John Sundy, a rheumatologist at Duke and the lead author of the study studied the use of the drug in 41 patients who were randomly assigned to one of four treatment groups. Participants received either 4 or 8 milligrams of the injectable drug every two weeks, or 8 or 12 milligrams every four weeks, for a 12- or 14-week period.
Pegloticase normalized uric acid levels within six hours for participants in all dosage groups, and those levels were sustained throughout the treatment period in the two groups at the higher dosage levels. The most effective dose was found to be eight milligrams every two weeks, the study found.

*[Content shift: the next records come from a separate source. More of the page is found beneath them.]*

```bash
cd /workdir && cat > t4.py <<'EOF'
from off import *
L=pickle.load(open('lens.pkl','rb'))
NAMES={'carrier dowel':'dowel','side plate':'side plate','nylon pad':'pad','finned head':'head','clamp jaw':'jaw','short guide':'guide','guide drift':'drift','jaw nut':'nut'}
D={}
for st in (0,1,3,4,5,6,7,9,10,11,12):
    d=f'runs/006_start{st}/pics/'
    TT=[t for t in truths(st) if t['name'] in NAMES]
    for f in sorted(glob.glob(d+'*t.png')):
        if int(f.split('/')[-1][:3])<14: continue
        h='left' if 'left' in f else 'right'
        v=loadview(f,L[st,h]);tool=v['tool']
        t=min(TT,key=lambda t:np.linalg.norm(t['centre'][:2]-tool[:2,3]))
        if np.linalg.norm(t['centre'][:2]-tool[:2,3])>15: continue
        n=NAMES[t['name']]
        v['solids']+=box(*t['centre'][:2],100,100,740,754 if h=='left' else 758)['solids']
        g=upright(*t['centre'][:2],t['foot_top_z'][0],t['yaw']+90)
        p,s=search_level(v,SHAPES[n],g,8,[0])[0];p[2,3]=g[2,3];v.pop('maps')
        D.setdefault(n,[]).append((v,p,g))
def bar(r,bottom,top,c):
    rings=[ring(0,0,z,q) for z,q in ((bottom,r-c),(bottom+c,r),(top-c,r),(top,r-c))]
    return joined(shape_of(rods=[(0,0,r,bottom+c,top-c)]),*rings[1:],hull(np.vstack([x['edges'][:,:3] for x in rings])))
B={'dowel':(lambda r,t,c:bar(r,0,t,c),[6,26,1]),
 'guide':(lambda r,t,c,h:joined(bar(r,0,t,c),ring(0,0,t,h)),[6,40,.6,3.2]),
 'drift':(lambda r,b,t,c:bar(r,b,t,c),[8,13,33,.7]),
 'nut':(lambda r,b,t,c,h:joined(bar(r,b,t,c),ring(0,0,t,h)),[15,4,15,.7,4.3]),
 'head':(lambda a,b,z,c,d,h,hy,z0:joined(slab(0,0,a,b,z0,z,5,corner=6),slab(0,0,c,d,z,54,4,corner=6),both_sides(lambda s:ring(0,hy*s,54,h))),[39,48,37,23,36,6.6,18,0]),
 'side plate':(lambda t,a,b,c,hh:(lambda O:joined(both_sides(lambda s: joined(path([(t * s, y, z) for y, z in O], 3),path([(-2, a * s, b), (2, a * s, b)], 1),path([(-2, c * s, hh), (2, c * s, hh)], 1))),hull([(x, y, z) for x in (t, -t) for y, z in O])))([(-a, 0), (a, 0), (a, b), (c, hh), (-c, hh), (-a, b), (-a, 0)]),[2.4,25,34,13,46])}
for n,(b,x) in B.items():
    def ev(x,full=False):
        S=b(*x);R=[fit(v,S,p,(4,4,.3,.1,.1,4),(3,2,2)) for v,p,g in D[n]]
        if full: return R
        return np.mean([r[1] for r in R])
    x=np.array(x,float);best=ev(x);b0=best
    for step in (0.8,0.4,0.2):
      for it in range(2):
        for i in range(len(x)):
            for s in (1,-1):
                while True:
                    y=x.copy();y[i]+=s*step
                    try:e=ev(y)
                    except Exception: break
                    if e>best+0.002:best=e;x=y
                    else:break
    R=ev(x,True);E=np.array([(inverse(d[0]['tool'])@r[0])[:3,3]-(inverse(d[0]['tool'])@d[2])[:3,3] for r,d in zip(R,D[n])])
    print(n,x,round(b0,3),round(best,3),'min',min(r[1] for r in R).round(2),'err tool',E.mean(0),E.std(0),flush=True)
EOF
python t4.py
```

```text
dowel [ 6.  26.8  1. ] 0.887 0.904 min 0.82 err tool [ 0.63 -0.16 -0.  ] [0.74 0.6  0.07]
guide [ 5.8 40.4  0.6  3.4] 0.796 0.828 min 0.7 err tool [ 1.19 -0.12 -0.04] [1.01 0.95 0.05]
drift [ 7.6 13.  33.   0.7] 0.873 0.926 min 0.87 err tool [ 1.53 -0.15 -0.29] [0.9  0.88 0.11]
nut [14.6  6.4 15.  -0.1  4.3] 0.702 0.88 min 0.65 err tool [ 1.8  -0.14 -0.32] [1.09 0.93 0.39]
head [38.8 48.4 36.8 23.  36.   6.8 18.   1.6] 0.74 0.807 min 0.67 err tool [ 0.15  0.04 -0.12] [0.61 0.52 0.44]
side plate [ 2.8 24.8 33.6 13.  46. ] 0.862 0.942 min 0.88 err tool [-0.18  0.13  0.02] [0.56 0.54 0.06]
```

Nearly 88 percent of the patients experienced gout flares during the phase II trials and some also experienced mild to moderate side effects, including reactions to the infusion and joint pain, researchers at Duke University Medical Center said.
Five million Americans suffer from gout, a disease that develops from an excess of uric acid in the blood. This build-up may be because of increased production of uric acid or problems in ridding it from the body causing the excess uric acid to get deposited in joints. This can cause painful inflammation in the big toe, foot, ankle, or knee.
The findings were published online and were to be in the September issue of the journal Arthritis and Rheumatism. The experimental drug is manufactured as Arcalyst by Regeneron Pharmaceuticals Inc. T
The results of the phase three trial of pegloticase will be presented at the annual meeting of the American College of Rheumatology in October 2008. A patent is pending on the drug.